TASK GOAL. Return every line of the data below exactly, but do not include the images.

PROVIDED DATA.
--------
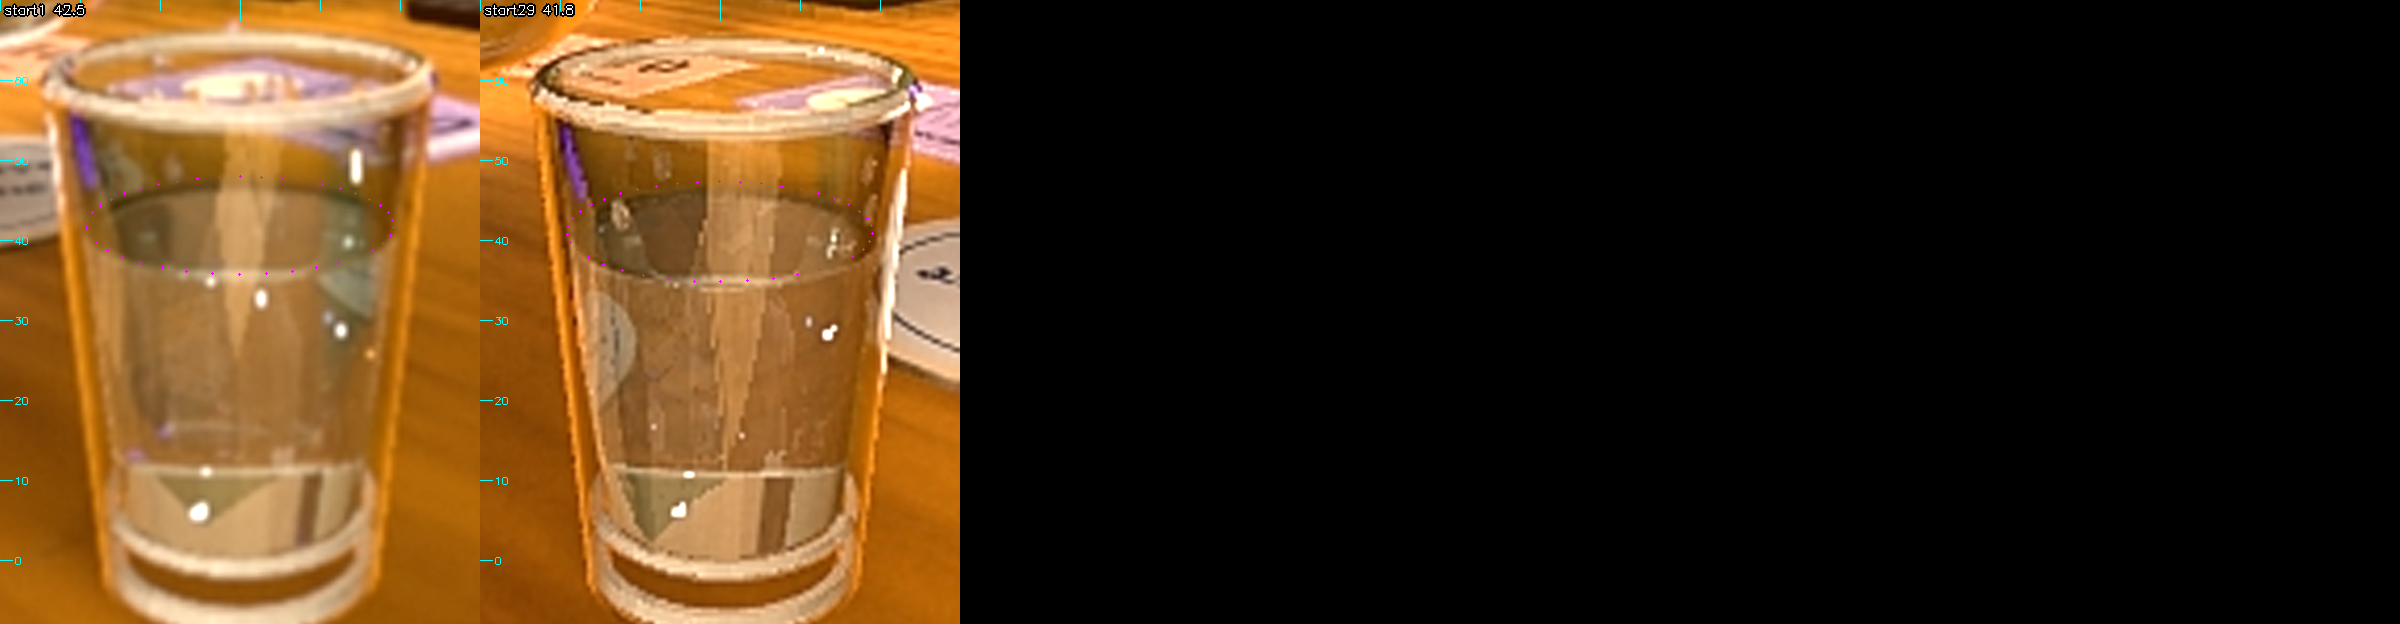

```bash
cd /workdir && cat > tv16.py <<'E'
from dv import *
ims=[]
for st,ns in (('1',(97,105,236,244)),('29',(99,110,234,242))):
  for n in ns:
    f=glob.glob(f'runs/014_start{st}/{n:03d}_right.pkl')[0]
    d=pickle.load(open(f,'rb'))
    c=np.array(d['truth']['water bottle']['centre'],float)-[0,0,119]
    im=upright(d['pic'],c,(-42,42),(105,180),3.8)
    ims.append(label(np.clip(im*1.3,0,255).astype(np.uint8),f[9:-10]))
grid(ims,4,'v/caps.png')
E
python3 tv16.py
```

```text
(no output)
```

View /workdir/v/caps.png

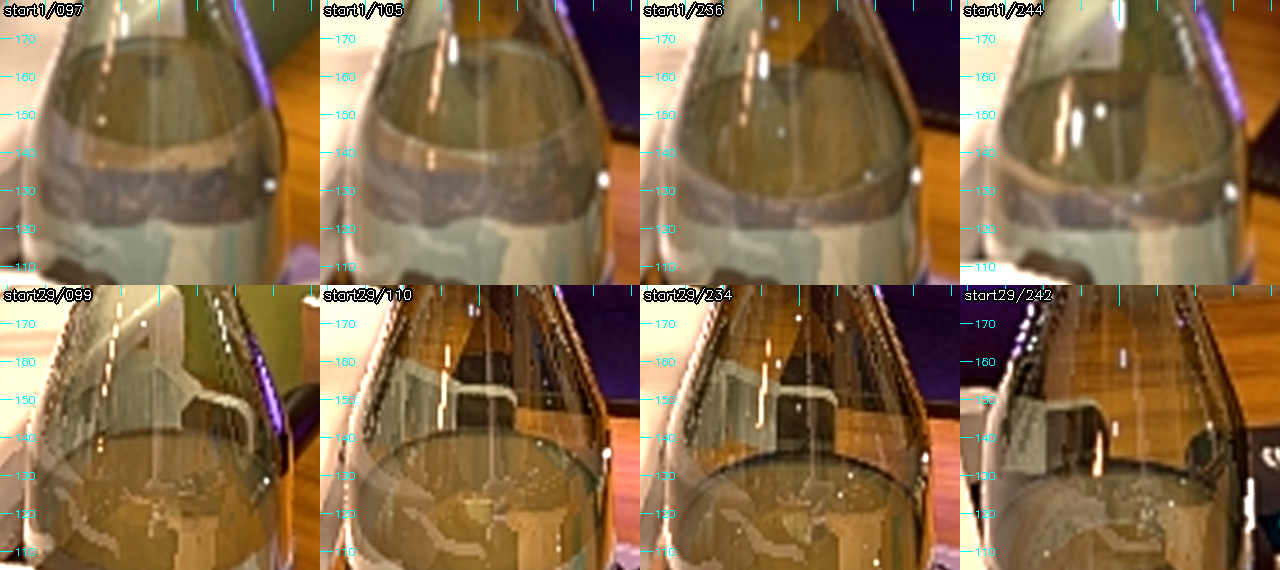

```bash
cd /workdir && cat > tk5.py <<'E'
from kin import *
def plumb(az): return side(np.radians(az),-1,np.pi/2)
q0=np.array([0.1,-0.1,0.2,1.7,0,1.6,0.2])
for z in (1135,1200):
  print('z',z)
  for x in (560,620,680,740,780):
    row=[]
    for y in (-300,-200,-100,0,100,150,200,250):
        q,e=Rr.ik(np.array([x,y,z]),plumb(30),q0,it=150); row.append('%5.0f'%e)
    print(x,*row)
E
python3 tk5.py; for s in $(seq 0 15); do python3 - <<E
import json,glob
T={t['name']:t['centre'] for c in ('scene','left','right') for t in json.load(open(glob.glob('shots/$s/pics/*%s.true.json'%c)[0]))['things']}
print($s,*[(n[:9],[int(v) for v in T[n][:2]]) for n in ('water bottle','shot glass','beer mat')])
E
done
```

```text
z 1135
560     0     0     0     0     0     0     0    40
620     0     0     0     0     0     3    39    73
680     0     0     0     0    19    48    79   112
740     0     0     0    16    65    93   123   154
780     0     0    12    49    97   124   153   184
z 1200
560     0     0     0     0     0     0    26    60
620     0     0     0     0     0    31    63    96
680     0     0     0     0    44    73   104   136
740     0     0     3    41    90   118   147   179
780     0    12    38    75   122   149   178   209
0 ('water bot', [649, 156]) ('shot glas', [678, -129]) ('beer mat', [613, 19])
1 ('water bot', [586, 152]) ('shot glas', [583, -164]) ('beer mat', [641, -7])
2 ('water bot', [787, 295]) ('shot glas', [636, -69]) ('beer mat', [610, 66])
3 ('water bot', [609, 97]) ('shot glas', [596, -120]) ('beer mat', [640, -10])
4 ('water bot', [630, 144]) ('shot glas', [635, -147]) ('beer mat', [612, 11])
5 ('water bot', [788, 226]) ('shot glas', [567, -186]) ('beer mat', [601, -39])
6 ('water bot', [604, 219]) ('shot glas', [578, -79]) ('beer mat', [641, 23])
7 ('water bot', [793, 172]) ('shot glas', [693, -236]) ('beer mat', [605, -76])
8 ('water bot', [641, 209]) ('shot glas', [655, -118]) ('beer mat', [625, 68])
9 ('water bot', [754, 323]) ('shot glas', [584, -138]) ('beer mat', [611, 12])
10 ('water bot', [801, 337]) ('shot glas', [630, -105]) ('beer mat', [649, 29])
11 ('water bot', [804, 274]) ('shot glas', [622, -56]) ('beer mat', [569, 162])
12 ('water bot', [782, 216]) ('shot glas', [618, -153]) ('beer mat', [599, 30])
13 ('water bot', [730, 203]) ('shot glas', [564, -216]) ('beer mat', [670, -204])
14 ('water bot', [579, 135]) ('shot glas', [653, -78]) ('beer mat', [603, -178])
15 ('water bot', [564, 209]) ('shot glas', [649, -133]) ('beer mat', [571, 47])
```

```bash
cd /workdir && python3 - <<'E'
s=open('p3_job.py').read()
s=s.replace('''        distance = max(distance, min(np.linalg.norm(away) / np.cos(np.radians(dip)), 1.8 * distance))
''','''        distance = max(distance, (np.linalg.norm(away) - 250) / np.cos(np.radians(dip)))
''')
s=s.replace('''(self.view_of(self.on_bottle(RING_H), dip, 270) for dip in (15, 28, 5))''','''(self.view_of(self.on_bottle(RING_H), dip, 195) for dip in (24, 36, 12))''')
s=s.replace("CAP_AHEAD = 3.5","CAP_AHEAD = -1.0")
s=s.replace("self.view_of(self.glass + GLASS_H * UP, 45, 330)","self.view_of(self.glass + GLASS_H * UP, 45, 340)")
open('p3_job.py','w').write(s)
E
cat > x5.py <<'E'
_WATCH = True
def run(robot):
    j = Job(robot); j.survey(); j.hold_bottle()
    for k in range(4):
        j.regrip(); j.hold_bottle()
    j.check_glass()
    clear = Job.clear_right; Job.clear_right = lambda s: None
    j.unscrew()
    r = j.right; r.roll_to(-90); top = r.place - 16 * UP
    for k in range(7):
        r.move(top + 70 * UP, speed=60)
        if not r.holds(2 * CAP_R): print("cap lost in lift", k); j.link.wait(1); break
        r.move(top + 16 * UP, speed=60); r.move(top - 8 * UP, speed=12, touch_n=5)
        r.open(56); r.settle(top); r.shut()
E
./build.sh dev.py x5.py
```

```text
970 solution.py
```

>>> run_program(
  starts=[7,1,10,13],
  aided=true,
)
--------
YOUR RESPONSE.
```bash
cd /workdir && cat > tv16.py <<'E'
from dv import *
ims=[]
for st,ns in (('1',(97,105,236,244)),('29',(99,110,234,242))):
  for n in ns:
    f=glob.glob(f'runs/014_start{st}/{n:03d}_right.pkl')[0]
    d=pickle.load(open(f,'rb'))
    c=np.array(d['truth']['water bottle']['centre'],float)-[0,0,119]
    im=upright(d['pic'],c,(-42,42),(105,180),3.8)
    ims.append(label(np.clip(im*1.3,0,255).astype(np.uint8),f[9:-10]))
grid(ims,4,'v/caps.png')
E
python3 tv16.py
```

```text
(no output)
```

View /workdir/v/caps.png


```bash
cd /workdir && cat > tk5.py <<'E'
from kin import *
def plumb(az): return side(np.radians(az),-1,np.pi/2)
q0=np.array([0.1,-0.1,0.2,1.7,0,1.6,0.2])
for z in (1135,1200):
  print('z',z)
  for x in (560,620,680,740,780):
    row=[]
    for y in (-300,-200,-100,0,100,150,200,250):
        q,e=Rr.ik(np.array([x,y,z]),plumb(30),q0,it=150); row.append('%5.0f'%e)
    print(x,*row)
E
python3 tk5.py; for s in $(seq 0 15); do python3 - <<E
import json,glob
T={t['name']:t['centre'] for c in ('scene','left','right') for t in json.load(open(glob.glob('shots/$s/pics/*%s.true.json'%c)[0]))['things']}
print($s,*[(n[:9],[int(v) for v in T[n][:2]]) for n in ('water bottle','shot glass','beer mat')])
E
done
```

```text
z 1135
560     0     0     0     0     0     0     0    40
620     0     0     0     0     0     3    39    73
680     0     0     0     0    19    48    79   112
740     0     0     0    16    65    93   123   154
780     0     0    12    49    97   124   153   184
z 1200
560     0     0     0     0     0     0    26    60
620     0     0     0     0     0    31    63    96
680     0     0     0     0    44    73   104   136
740     0     0     3    41    90   118   147   179
780     0    12    38    75   122   149   178   209
0 ('water bot', [649, 156]) ('shot glas', [678, -129]) ('beer mat', [613, 19])
1 ('water bot', [586, 152]) ('shot glas', [583, -164]) ('beer mat', [641, -7])
2 ('water bot', [787, 295]) ('shot glas', [636, -69]) ('beer mat', [610, 66])
3 ('water bot', [609, 97]) ('shot glas', [596, -120]) ('beer mat', [640, -10])
4 ('water bot', [630, 144]) ('shot glas', [635, -147]) ('beer mat', [612, 11])
5 ('water bot', [788, 226]) ('shot glas', [567, -186]) ('beer mat', [601, -39])
6 ('water bot', [604, 219]) ('shot glas', [578, -79]) ('beer mat', [641, 23])
7 ('water bot', [793, 172]) ('shot glas', [693, -236]) ('beer mat', [605, -76])
8 ('water bot', [641, 209]) ('shot glas', [655, -118]) ('beer mat', [625, 68])
9 ('water bot', [754, 323]) ('shot glas', [584, -138]) ('beer mat', [611, 12])
10 ('water bot', [801, 337]) ('shot glas', [630, -105]) ('beer mat', [649, 29])
11 ('water bot', [804, 274]) ('shot glas', [622, -56]) ('beer mat', [569, 162])
12 ('water bot', [782, 216]) ('shot glas', [618, -153]) ('beer mat', [599, 30])
13 ('water bot', [730, 203]) ('shot glas', [564, -216]) ('beer mat', [670, -204])
14 ('water bot', [579, 135]) ('shot glas', [653, -78]) ('beer mat', [603, -178])
15 ('water bot', [564, 209]) ('shot glas', [649, -133]) ('beer mat', [571, 47])
```

```bash
cd /workdir && python3 - <<'E'
s=open('p3_job.py').read()
s=s.replace('''        distance = max(distance, min(np.linalg.norm(away) / np.cos(np.radians(dip)), 1.8 * distance))
''','''        distance = max(distance, (np.linalg.norm(away) - 250) / np.cos(np.radians(dip)))
''')
s=s.replace('''(self.view_of(self.on_bottle(RING_H), dip, 270) for dip in (15, 28, 5))''','''(self.view_of(self.on_bottle(RING_H), dip, 195) for dip in (24, 36, 12))''')
s=s.replace("CAP_AHEAD = 3.5","CAP_AHEAD = -1.0")
s=s.replace("self.view_of(self.glass + GLASS_H * UP, 45, 330)","self.view_of(self.glass + GLASS_H * UP, 45, 340)")
open('p3_job.py','w').write(s)
E
cat > x5.py <<'E'
_WATCH = True
def run(robot):
    j = Job(robot); j.survey(); j.hold_bottle()
    for k in range(4):
        j.regrip(); j.hold_bottle()
    j.check_glass()
    clear = Job.clear_right; Job.clear_right = lambda s: None
    j.unscrew()
    r = j.right; r.roll_to(-90); top = r.place - 16 * UP
    for k in range(7):
        r.move(top + 70 * UP, speed=60)
        if not r.holds(2 * CAP_R): print("cap lost in lift", k); j.link.wait(1); break
        r.move(top + 16 * UP, speed=60); r.move(top - 8 * UP, speed=12, touch_n=5)
        r.open(56); r.settle(top); r.shut()
E
./build.sh dev.py x5.py
```

```text
970 solution.py
```

>>> run_program(
  starts=[7,1,10,13],
  aided=true,
)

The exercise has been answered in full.